4. The unmanned belt management method based on multi-modal fusion optoelectronic technology according to claim 1 is characterized in that: The method further comprises: Perform temperature scanning imaging on the designated area, calculate the temperature of the image block of the designated size, fit the characteristic temperature, and determine whether the temperature of the designated area is abnormal.

5. The unmanned belt management method based on multi-modal fusion optoelectronic technology according to claim 4 is characterized in that: The method further comprises: The sampled images are analyzed to calculate the characteristic values ​​of various faults, and the characteristic values ​​are logically calculated.
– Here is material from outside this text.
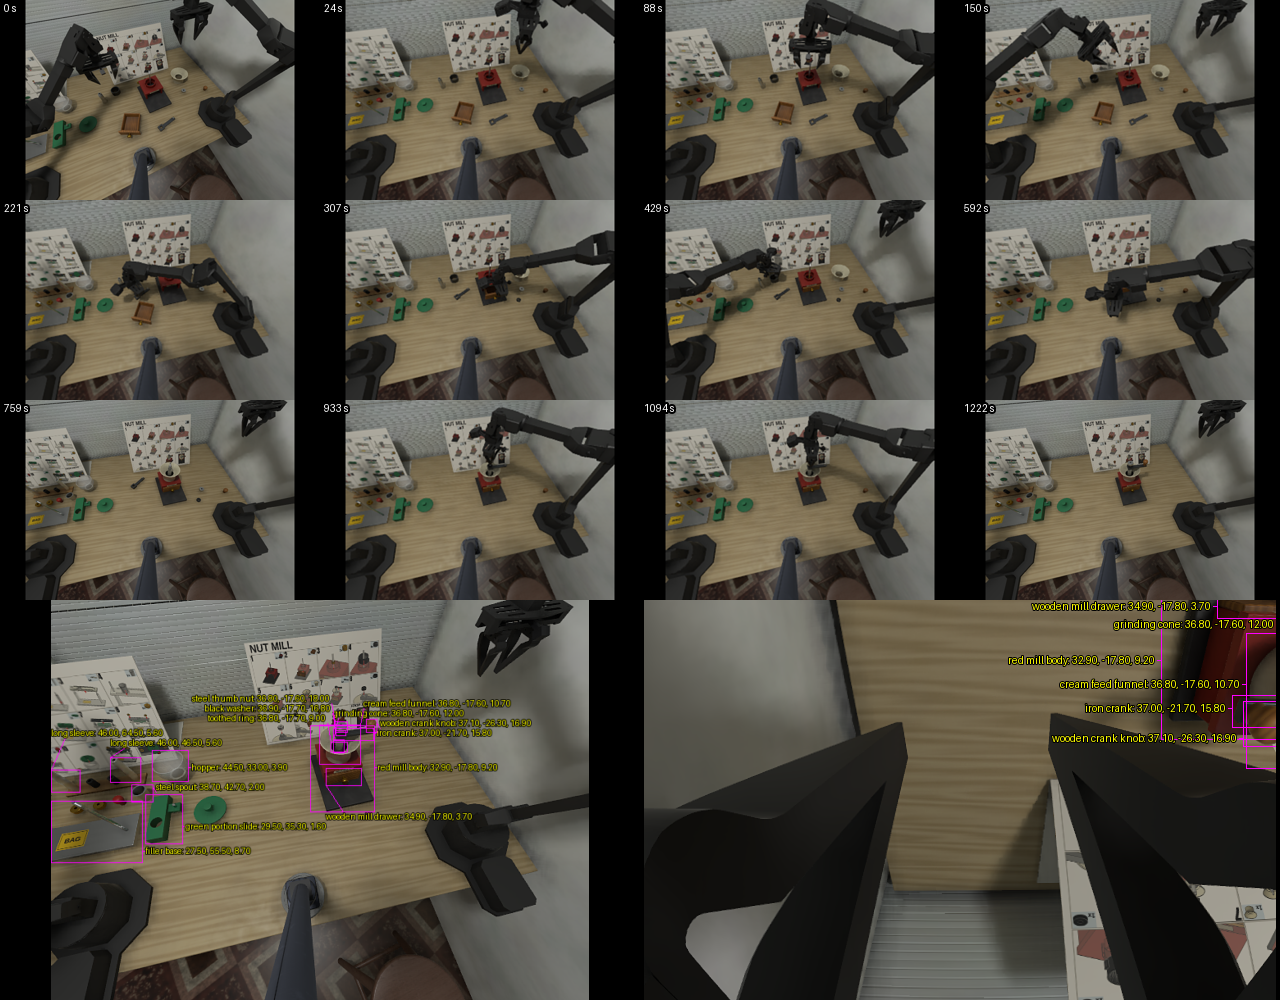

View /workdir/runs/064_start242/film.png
All characteristic values ​​are logically compared with preset values, and finally a decision is made whether to output an early warning based on the comparison results.

6. An unmanned belt management system based on multi-modal fusion optoelectronic technology, used to implement the unmanned belt management method based on multi-modal fusion optoelectronic technology described in any one of claims 1 to 5, characterized in that: The system comprises: A photographing device, used for photographing the image of the coal conveyor belt; A coal conveyor belt edge capturing module, used for capturing the edge of the coal conveyor belt through the coal conveyor belt image; A first judgment module is used to judge whether the coal conveying belt is deviated according to the comparison between the captured edge of the coal conveying belt and the set edge of the coal conveying belt; The pushing device is arranged on both sides of the coal conveyor belt and is used to correct the deviation of the coal conveyor belt when it deviates.

7. The unmanned belt management system based on multi-modal fusion optoelectronic technology according to claim 6 is characterized in that: The coal conveyor belt edge capture module comprises: An image binarization module, used for binarizing the coal conveyor belt image; A finding module is used to find out the light and dark distribution information of the image through the binary coal conveyor belt image; The first exclusion module is used to exclude all points with color values ​​higher than 127; A linear distribution module is used to linearly distribute all remaining light and dark distribution points; The first calculation module is used to calculate the slope angles of all lines and select the lines within the range of slope angles that meet the coal conveyor belt; The second exclusion module is used to exclude lines longer than a set sampling length according to the sampling length, so as to obtain the edge of the coal conveyor belt captured in real time.

8. The unmanned belt management system based on multi-modal fusion optoelectronic technology according to claim 7 is characterized in that: The system further comprises: Infrared spectrum scanning equipment, used to perform temperature scanning imaging of a designated area; The second calculation module is used to calculate the temperature of the image block of a specified size and fit the characteristic temperature; The second judgment module is used to judge whether the temperature of the designated area is abnormal.

9. The unmanned belt management system based on multi-modal fusion optoelectronic technology according to claim 8 is characterized in that: The system further comprises: Image spectrum acquisition equipment, used to collect on-site images; The analysis module is used to analyze the sampled images and calculate the characteristic values ​​of various faults; A comparison module, used for performing logical calculation on the characteristic values ​​and performing logical comparison on all characteristic values ​​with preset values; The early warning module is used to output an early warning when the comparison result is abnormal or when the temperature in the specified area is abnormal.

10. The unmanned belt management system based on multi-modal fusion optoelectronic technology according to claim 6 is characterized in that: The pushing device is an electric push rod or a cylinder.